In a modern data architecture, setting up and properly managing a data lake as a central data repository provides significant advantages.

Serge Vigoureux, BCB Leader Management Information & Systems, TriFinance

The role of a Data Lake as central data hub

In a modern data architecture, a well-managed data lake as central repository offers key advantages. By positioning a data lake as the central storage for structured and unstructured data, you create a flexible and scalable environment in which transactional systems can operate at their full potential. It provides a flexible and scalable environment that allows transactional systems to operate efficiently.

Main advantages:

  • Decouples transactional systems from the central storage layer, allowing each to serve its intended function.
  • Stores transactional data only once, resulting in a clean and efficient data structure.
  • Eliminates data-level reconciliation issues due to a single source of truth.
  • Allows easy integration of new applications that add value.
  • Centralizes access rights and data security management.
  • Optimizes reporting performance and data models.

A data lake serves as a solid foundation for reporting, analysis, and planning, and supports the professionalization of the FP&A function. While governance remains a challenge, the benefits outweigh the drawbacks.
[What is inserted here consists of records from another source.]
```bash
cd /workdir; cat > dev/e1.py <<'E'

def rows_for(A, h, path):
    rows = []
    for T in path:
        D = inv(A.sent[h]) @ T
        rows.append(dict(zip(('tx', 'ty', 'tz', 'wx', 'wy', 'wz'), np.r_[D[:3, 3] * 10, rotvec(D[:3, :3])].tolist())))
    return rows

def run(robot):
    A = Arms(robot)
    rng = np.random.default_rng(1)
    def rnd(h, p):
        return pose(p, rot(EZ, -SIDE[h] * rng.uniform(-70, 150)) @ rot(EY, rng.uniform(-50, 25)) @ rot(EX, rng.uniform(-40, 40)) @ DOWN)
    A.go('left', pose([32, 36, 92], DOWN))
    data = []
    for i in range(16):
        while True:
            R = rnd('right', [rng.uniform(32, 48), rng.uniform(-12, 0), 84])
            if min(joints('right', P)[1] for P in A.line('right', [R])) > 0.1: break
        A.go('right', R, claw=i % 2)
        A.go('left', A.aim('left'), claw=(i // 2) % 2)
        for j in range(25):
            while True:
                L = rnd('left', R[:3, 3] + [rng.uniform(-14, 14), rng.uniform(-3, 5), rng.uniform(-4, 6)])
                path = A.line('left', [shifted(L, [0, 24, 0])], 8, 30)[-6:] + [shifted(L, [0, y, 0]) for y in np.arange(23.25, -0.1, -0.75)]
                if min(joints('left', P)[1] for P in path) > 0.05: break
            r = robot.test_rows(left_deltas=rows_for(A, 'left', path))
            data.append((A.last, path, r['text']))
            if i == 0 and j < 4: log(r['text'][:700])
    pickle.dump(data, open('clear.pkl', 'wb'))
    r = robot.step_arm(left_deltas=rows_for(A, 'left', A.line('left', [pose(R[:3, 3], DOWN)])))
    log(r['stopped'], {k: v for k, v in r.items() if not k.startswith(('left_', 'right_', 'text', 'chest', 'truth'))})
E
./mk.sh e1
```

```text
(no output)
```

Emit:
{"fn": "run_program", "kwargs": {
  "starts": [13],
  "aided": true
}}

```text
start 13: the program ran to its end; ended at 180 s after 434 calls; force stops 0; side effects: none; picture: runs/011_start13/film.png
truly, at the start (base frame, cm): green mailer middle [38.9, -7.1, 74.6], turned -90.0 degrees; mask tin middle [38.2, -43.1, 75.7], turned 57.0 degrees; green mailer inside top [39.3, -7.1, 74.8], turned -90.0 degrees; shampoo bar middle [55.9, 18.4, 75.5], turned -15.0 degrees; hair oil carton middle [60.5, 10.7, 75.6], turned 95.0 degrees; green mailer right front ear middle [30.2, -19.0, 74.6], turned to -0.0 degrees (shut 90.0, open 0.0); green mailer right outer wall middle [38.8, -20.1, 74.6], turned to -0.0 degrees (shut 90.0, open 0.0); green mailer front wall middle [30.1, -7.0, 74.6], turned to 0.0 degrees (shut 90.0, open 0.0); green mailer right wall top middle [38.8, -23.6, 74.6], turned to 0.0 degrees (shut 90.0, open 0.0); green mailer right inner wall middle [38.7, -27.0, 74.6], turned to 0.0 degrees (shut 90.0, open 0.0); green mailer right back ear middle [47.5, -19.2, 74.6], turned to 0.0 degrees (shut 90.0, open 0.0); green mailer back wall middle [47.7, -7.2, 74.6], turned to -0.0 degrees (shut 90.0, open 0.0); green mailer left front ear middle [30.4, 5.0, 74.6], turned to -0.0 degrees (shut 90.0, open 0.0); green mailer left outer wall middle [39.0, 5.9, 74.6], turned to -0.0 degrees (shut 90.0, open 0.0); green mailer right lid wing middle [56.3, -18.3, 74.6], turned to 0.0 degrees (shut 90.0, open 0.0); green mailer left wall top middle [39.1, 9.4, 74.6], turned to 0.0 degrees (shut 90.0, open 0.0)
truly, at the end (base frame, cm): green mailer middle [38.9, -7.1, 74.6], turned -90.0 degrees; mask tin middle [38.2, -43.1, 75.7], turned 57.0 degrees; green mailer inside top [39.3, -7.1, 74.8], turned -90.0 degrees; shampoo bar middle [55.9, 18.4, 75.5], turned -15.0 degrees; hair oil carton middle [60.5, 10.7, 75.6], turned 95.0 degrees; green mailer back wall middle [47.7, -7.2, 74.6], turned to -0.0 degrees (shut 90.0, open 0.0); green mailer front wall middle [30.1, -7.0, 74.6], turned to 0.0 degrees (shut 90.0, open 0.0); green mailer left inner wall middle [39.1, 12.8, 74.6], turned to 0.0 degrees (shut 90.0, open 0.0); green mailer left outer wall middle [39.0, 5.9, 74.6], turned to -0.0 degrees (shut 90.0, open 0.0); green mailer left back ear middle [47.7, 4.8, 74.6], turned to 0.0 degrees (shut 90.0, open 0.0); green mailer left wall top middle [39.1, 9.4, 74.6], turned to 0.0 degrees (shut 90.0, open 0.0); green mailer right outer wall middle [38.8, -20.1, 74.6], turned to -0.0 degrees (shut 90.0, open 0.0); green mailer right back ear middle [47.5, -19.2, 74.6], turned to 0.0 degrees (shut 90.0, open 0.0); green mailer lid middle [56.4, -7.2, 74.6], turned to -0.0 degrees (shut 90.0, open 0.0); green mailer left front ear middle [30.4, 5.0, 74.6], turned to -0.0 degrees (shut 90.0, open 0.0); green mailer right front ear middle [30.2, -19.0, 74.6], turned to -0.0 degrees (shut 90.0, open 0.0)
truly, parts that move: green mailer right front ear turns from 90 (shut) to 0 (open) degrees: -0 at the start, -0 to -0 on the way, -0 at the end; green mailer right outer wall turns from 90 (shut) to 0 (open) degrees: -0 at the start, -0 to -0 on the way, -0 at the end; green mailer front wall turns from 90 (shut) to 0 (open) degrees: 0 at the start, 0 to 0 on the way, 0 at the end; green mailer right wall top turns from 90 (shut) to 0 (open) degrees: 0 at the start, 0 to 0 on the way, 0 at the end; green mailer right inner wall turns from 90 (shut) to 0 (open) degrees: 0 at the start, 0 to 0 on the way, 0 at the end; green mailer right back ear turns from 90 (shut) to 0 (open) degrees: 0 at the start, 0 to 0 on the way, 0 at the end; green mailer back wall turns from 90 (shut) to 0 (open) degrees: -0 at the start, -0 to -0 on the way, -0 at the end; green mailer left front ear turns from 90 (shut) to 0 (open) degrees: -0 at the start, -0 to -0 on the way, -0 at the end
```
Knowledge of financial applications

Recent CFO surveys show that knowledge management is a top priority for Finance teams. Several participants asked whether new finance applications can be managed by Finance directly.

The Finance function is becoming more complex, mainly due to increasing regulation, and requires ongoing upskilling. The role is also expanding, with a growing need for fast report delivery to the business, where controllers play a key role. ESG reporting adds further responsibility.

Finance is using more strategically important applications. It is essential that Finance takes ownership of these applications and not delegate this to IT. The Finance team cannot afford prolonged system downtime or misconfigured processes.

This requires continuous learning. Finance professionals must stay updated on functional changes, improve soft skills to clearly explain complex topics to stakeholders, and maintain broad application knowledge without becoming IT specialists.

To meet this need, a clear trend is emerging: consultants are moving into coaching roles, offering expert knowledge in specialized areas. For clients, keeping up with developments alone is nearly impossible.

The finance professional of the future must be able to reconcile and interpret AI outputs

Serge Vigoureux, BCB Leader Management Information & Systems, TriFinance

From automation to forecasting: AI in finance software

What is currently happening in Finance? Everyone is exploring AI, but few participants shared concrete use cases. Most finance software now includes AI features—from low-code automation and basic analysis to predictive models in budgeting tools.

Participants agreed: AI already offers a useful foundation, but still needs manual intervention and human oversight.It cannot yet act as a fully autonomous assistant. In the near future, AI will increase complexity and demand more expertise from Finance professionals.

Finance professionals will need to reconcile and interpret data produced by AI. This requires understanding of the underlying algorithms and statistical models, which is a significant challenge.

A concrete example shared involved using AI in forecasting. One result: sales forecasts generated by AI were more accurate than those produced by the sales team.

Data accuracy: master data quality as a key obstacle to AI

One of the biggest challenges in using AI in Finance remains master data quality. In many organizations, data is incomplete, fragmented, or of insufficient quality for automated decision-making. Datasets are often scattered across departments and not consolidated enough to support reliable statistical analysis.

This is risky: using AI on low-quality data only increases confusion. As a result, Finance teams still spend too much time collecting data instead of analyzing it. This deadlock must be broken.

Automating repetitive tasks through AI makes the Finance function more attractive and meaningful. It frees up time for strategic and value-added work, helping employees remain motivated and engaged, and more likely to stay longer within the organization.